At the standalone level, UCWL had cash and liquid surplus of Rs 121 crore as on September 30, 2024.

Fund-based working capital limit of Rs 150 crore at the standalone level was utilised 39% during the six months through November 2024.

 

Accrual is expected to increase over the medium term and will be sufficient to meet the debt obligation of Rs 48 crore and Rs 84 crore during fiscals 2025 and 2026, respectively.

Outlook: Stable

UCWL will continue to benefit from the strong linkages with its parent.

Rating sensitivity factors

Upward factors:

  • Upward revision in JKLC’s long-term rating by one notch or more

 

Downward factors:

  • Downward revision in JKLC’s long-term rating by one notch or more and/or material change in the shareholding by JKLC or its support philosophy toward UCWL
  • Significant deterioration in UCWL’s operating performance

About the Company

UCWL, incorporated in 1993, is an integrated cement player with clinker capacity of 3.0 MTPA and cement grinding capacity of 4.7 MTPA as on November 30, 2024. The plant is located in Udaipur.

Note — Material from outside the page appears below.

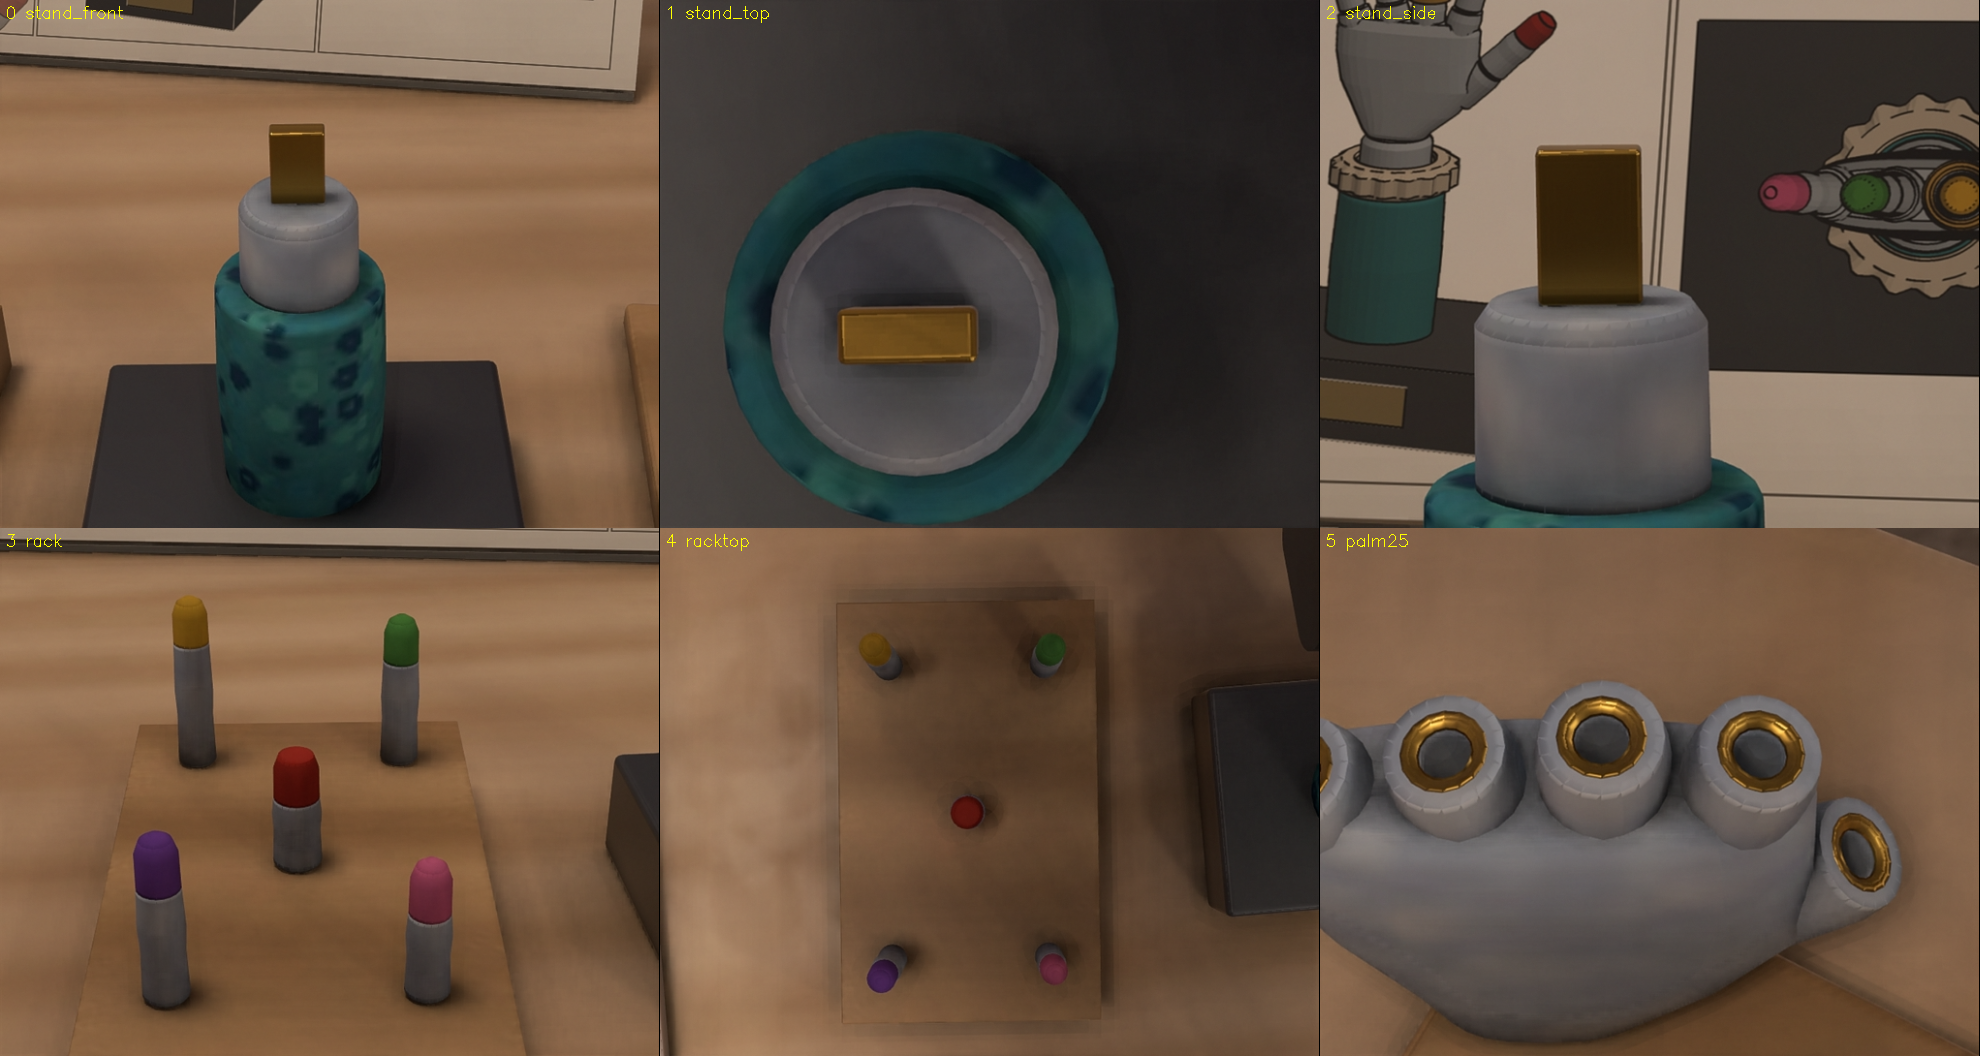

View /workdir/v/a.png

UCWL also has a 12 MW WHRS and a 16 MW solar power plant.

 

UCWL became a subsidiary of JKLC in fiscal 2014. As on September 30, 2024, the promoter group held 75.00% stake in UCWL.

 

For the first six months of fiscal 2025, UCWL reported profit after tax (PAT) loss of Rs 29 crore and operating income of Rs 619 crore, against Rs 16 crore and Rs 516 crore, respectively, for the corresponding period of fiscal 2024.

About the parent

JKLC is part of the JK group (eastern zone) and was promoted by the late Mr Lala Lakshmipat Singhania and his son, the late Mr Hari Shankar Singhania. The company is presently headed by Mr Bharat Hari Singhania, (Chairman Emeritus) and Smt Vinita Singhania (Chairperson and Managing Director).

 

JKLC had set up its first cement plant in 1982 with 0.5 MTPA capacity, which has grown to total cement capacity to 16.5 MTPA and clinker capacity of 10.0 MTPA as on November 30, 2024 at consolidated level. It has integrated units in Sirohi, Udaipur and Durg; and grinding units in Jhajjar, Cuttack, Kalol and Surat. It has 226 MW of captive power capacity at the consolidated level, which includes thermal power plant of 74 MW, WHR plant of 45 MW, solar power plant of 103 MW along with power purchase agreement for wind power capacity of 4 MW.

 

For the six months ended September 30, 2024, on a consolidated basis, JKLC reported profit after tax (PAT) of Rs 48 crore and operating income of Rs 2,798 crore as against Rs 176 crore and Rs 3,305 crore, respectively, for the corresponding period of the previous fiscal.

Key Financial Indicators

As on / for the period ended March 31

2024

2023

Operating income

Rs crore

1,166

1,031

Adjusted PAT

Rs crore

56

36

PAT margin

%

4.8

3.5

Adjusted debt/adjusted networth

Times

1.25

2.50

Adjusted interest coverage

Times

2.90

2.84

Any other information: Not Applicable

Note on complexity levels of the rated instrument:
CRISIL Ratings` complexity levels are assigned to various types of financial instruments and are included (where applicable) in the 'Annexure - Details of Instrument' in this Rating Rationale.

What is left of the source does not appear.